Intended to reduce vandalism and the theft of metal parts from light fixtures on the pier, the ban is actually "a power trip," says Bill Cleary. The respected Gloucester journalist and the voice of the lively Cleary's Notebook website wonders why city officials "are making such a big fuss" about fishing at Freedom Pier.
The two-acre structure was handsomely renovated in 2010 for more than $1.5 million, with amenities that include a brick promenade and teak benches. The onetime Coast Guard complex has starred in the tough old city's dreams of economic revival for 25 years.
The Delran-based, family-owned Otts Enterprises plans to build a bar, restaurant, and banquet complex on Freedom Pier. It would offer dramatic views of the Walt Whitman Bridge and the Philly skyline.
"I would like to think we'll break ground no later than the spring of 2013," Otts founder Don Bigley says.
"It's a complicated project, and it's progressing nicely," says Bigley, adding that he is impressed with the city's efforts to bring the complex to fruition.
A fisherman himself, he declines to comment on the ban. City officials say Otts had nothing to do with it. The City Council approved the measure in August, after public hearings that, perhaps surprisingly, drew only one objector.
The council took the action after vandalism and other problems on the pier were reported to police by former Mayor Bob Bevan and several other residents; unappetizing debris included bait scraps and fish carcasses.
"Freedom Pier was never designed for fishing," says Bevan, an aide to the City Council and Mayor Bill James. "We probably have more places to fish than any city our size in the country."
Like the one about 200 yards south of Freedom Pier, in adjacent Proprietors Park.
"That pier is specifically designed for fishing," Bevan says. "Now they all want to fish on Freedom Pier, but Freedom Pier is designed for walking and sitting and watching the beautiful sunset."
But if there are plenty of places to fish, why are some anglers up in arms?
Opponents of the ban, chatting with me or posting on Cleary's Notebook (cnbnews.net), say people who fish are being penalized for the misdeeds of a few, many of whom aren't visiting Freedom Pier to fish. They say the city should have installed a video surveillance system to protect its investment.

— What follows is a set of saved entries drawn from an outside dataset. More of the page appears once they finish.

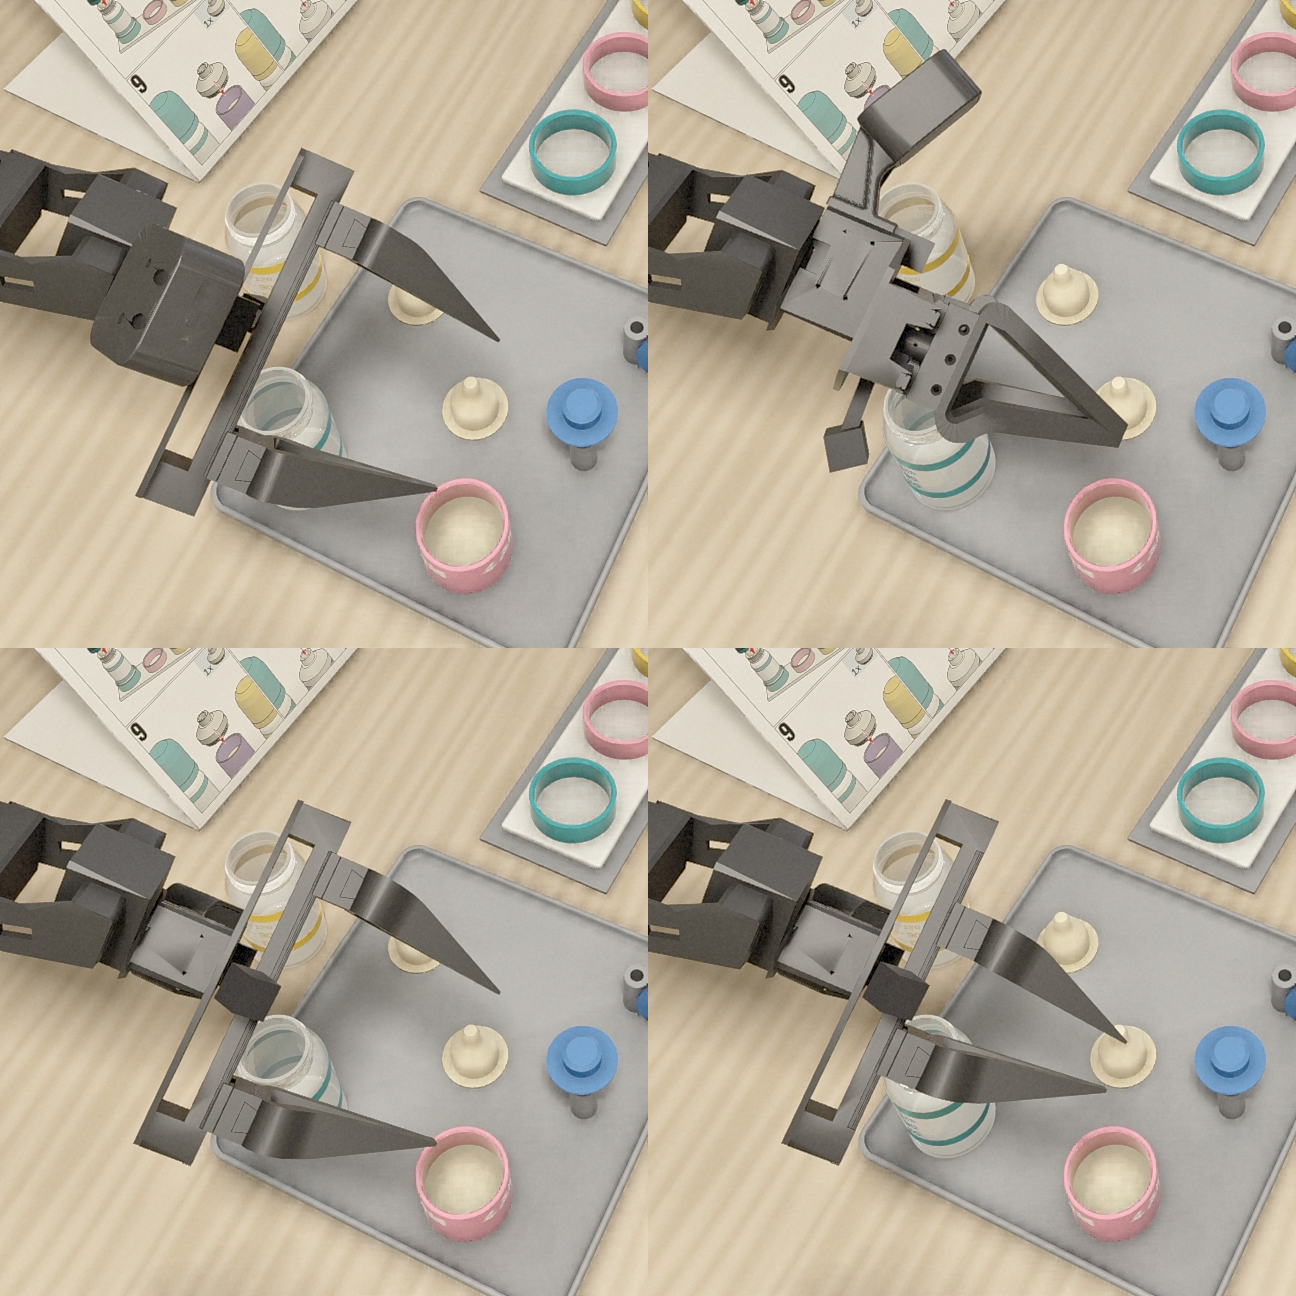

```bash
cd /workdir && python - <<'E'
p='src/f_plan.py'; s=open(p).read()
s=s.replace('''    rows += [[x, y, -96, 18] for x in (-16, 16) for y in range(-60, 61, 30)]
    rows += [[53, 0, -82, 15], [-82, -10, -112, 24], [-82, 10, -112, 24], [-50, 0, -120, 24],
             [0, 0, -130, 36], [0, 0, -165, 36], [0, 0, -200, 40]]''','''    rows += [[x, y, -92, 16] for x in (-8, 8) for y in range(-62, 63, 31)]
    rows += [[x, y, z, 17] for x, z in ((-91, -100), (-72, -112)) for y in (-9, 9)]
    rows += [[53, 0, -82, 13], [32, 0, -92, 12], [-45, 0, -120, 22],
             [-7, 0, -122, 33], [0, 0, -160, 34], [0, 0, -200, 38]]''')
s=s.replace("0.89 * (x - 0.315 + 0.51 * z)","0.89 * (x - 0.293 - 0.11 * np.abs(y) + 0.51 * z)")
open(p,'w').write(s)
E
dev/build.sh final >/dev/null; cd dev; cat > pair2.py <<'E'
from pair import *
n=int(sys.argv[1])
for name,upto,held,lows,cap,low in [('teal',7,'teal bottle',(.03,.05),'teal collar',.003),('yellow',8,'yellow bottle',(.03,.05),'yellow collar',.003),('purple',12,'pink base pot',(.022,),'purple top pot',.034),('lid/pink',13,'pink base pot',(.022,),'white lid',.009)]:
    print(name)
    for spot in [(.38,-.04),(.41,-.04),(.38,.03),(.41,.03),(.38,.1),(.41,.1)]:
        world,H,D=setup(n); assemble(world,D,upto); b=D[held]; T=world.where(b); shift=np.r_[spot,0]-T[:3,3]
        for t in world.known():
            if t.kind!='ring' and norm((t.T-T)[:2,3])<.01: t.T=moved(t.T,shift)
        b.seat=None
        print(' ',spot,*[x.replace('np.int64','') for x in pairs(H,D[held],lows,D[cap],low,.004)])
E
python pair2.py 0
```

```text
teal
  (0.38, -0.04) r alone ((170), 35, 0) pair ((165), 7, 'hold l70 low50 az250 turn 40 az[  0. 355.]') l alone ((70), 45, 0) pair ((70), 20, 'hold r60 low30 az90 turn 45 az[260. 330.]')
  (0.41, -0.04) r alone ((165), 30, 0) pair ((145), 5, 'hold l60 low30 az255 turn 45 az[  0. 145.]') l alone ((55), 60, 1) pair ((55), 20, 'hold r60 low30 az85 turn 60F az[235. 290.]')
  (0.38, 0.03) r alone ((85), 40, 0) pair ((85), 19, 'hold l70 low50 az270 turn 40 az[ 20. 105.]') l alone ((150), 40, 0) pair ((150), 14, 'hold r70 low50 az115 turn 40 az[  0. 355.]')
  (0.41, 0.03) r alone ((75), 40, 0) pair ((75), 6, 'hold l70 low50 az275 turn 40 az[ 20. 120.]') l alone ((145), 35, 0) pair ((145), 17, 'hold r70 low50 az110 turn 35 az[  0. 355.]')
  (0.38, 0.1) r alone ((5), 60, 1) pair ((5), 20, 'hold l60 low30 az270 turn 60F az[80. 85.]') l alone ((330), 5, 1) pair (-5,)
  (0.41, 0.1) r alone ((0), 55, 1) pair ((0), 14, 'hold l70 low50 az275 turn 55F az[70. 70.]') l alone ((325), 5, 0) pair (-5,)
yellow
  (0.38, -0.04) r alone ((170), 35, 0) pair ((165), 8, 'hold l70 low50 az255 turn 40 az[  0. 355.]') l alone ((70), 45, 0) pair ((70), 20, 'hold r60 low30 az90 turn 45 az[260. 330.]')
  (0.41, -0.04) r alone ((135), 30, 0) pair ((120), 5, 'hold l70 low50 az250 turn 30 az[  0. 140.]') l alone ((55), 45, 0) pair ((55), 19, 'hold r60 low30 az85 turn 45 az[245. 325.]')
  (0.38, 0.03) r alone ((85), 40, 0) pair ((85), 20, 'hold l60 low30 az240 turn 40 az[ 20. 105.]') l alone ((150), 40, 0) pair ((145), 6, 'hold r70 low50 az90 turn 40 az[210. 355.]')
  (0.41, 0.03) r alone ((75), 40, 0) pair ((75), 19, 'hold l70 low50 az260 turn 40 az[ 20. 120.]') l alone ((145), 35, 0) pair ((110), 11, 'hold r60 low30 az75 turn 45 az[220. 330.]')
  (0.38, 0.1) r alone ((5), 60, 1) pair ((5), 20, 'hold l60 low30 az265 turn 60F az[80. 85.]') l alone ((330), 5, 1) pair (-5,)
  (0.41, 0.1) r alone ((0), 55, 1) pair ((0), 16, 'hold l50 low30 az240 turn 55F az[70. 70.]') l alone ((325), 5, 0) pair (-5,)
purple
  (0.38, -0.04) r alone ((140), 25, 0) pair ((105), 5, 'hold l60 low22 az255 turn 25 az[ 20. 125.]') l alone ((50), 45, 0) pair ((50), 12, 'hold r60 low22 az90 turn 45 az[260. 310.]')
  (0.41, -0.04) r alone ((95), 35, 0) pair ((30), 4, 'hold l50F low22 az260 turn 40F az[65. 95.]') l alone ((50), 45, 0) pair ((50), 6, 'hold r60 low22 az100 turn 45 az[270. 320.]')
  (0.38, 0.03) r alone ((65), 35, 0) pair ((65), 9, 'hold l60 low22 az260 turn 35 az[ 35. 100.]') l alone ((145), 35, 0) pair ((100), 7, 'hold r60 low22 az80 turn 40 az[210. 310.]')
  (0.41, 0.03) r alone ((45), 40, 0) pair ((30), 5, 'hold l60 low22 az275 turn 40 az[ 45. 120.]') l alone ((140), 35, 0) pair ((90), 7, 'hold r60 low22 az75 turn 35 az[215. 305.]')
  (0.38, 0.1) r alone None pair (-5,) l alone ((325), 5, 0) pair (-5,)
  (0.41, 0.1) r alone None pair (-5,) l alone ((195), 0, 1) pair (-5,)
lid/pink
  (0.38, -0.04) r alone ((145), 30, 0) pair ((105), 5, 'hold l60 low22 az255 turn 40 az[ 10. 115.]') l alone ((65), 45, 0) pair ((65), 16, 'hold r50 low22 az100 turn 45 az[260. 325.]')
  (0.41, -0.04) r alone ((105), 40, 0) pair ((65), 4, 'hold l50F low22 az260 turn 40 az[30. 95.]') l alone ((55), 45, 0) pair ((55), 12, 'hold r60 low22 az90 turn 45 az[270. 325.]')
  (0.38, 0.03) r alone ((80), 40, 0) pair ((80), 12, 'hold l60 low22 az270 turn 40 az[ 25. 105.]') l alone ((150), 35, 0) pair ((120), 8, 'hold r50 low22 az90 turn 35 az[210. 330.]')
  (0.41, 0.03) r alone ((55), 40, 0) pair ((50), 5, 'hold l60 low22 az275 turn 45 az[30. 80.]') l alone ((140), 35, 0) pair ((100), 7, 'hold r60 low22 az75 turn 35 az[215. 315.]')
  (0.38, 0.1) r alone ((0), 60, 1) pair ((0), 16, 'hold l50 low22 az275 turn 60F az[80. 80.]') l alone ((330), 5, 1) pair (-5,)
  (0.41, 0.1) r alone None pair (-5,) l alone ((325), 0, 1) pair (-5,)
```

The "No fishing" sign that was posted at Freedom Pier, even before the final vote to approve the ban, struck a nerve, too. Anglers say they are being singled out for exclusion from a place they and other taxpayers paid for. And the Proprietors Park pier, they say, is too small for fishing.
Also worth noting: With just 11,500 people in less than three square miles, Gloucester City is in actuality a small town, politically and otherwise. And Cleary's website, as well as the Gloucester City News, the weekly of which he is publisher emeritus, is certainly helping keep the issue alive.
Rachel Oehlert is unfamiliar with either the news coverage or the ban, so she's surprised when I tell her about it. "It's very disturbing," she says, "because to keep the kids off the streets with all the drugs that are going on, you want to have something active for them to do."
(Oehlert is on to something: Gov. Christie on Friday signed into law a program called "Hooked on Fishing - Not on Drugs" to encourage New Jersey youngsters to get into the sport.) Let's credit the state with having the best of intentions; the same goes for the Gloucester City Council when it approved the ban.
But security, not fishing, is the issue on Freedom Pier.
Gloucester should lift the ban and lower the boom on the jerks responsible for trashing its future.